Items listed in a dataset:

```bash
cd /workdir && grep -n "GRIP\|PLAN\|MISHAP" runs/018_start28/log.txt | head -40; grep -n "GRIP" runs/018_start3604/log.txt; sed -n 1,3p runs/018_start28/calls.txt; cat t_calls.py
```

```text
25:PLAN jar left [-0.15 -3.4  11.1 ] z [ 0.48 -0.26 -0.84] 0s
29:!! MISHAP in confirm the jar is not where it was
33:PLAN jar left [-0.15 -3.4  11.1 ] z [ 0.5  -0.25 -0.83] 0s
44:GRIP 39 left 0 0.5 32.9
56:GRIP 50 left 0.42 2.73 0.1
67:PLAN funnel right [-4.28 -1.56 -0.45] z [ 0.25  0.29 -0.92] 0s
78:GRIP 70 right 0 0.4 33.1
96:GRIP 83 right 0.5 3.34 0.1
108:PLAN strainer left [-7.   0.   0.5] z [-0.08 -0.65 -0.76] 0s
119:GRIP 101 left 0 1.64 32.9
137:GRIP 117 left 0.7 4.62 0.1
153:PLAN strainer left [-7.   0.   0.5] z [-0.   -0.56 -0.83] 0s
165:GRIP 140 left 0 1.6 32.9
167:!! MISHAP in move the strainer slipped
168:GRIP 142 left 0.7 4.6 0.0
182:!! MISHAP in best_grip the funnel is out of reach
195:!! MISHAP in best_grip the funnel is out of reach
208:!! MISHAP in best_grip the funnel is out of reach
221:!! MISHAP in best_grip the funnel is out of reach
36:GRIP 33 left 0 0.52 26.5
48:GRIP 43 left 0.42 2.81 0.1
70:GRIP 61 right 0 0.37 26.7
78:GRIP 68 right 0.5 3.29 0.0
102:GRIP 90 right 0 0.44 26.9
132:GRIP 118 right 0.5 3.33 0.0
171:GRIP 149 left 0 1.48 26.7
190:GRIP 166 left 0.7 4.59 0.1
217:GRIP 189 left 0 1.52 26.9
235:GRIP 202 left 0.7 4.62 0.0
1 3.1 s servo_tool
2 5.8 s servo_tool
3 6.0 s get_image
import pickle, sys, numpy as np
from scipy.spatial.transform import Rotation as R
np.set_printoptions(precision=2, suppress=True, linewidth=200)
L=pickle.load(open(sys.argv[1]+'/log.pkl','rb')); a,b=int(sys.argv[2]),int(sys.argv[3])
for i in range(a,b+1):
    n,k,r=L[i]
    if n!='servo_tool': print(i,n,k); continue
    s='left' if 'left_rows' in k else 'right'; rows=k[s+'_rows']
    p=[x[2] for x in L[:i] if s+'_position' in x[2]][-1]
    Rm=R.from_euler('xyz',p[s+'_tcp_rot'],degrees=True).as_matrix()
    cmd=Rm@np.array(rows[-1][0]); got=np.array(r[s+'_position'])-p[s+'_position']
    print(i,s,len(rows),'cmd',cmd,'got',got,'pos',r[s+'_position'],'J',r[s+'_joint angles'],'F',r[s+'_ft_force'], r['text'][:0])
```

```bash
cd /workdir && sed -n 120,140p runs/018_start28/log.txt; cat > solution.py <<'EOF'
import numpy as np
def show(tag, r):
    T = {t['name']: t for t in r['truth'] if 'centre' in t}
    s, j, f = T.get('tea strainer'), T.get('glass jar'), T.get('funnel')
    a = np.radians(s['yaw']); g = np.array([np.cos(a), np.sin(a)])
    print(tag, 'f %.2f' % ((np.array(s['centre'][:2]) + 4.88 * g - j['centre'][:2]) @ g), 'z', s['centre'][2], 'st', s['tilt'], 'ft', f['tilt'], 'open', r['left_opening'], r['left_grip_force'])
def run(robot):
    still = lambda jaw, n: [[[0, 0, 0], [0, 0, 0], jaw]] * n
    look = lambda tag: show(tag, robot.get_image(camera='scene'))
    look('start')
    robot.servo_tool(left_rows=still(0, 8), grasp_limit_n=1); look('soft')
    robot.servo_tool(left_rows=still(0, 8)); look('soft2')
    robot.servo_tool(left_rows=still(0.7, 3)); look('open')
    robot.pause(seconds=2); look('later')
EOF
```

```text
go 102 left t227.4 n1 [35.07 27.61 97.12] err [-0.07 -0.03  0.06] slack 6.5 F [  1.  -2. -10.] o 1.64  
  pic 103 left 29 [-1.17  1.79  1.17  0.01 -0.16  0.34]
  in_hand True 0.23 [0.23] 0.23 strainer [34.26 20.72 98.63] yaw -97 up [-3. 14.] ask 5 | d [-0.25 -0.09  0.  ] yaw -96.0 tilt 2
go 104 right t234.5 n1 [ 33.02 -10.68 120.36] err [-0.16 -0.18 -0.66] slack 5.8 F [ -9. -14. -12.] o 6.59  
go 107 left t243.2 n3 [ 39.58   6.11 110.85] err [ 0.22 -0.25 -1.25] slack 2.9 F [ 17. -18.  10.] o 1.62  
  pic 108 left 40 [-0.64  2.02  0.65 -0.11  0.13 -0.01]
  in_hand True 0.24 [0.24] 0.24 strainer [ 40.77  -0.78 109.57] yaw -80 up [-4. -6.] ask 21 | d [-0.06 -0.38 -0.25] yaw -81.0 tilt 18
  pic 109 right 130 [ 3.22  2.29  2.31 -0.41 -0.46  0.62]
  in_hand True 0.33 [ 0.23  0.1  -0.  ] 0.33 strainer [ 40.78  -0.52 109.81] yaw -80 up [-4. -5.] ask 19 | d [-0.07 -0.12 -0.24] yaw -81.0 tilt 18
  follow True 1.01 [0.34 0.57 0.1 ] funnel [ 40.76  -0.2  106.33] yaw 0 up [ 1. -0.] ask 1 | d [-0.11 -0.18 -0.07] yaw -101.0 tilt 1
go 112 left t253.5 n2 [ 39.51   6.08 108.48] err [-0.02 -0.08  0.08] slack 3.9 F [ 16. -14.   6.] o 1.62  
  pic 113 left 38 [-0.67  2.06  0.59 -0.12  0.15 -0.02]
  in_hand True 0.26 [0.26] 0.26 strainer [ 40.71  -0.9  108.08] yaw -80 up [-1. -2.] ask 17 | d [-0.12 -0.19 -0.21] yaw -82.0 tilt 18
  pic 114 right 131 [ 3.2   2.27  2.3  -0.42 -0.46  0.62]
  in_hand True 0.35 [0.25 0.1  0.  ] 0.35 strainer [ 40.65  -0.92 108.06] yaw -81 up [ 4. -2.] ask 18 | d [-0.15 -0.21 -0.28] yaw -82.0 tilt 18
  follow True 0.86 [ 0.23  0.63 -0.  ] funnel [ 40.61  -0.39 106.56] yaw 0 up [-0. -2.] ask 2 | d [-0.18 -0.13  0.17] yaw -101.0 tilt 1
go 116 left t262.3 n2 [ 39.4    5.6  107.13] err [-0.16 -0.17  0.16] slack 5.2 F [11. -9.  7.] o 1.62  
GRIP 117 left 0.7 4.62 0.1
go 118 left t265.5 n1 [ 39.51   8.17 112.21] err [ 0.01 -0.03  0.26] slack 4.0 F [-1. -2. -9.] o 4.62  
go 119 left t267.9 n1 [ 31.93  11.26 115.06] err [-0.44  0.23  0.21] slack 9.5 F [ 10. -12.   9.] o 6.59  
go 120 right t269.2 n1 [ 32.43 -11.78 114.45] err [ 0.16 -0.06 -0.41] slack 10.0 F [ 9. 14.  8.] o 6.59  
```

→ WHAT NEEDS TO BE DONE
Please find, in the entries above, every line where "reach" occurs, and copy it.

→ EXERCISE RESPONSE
182:!! MISHAP in best_grip the funnel is out of reach
195:!! MISHAP in best_grip the funnel is out of reach
208:!! MISHAP in best_grip the funnel is out of reach
221:!! MISHAP in best_grip the funnel is out of reach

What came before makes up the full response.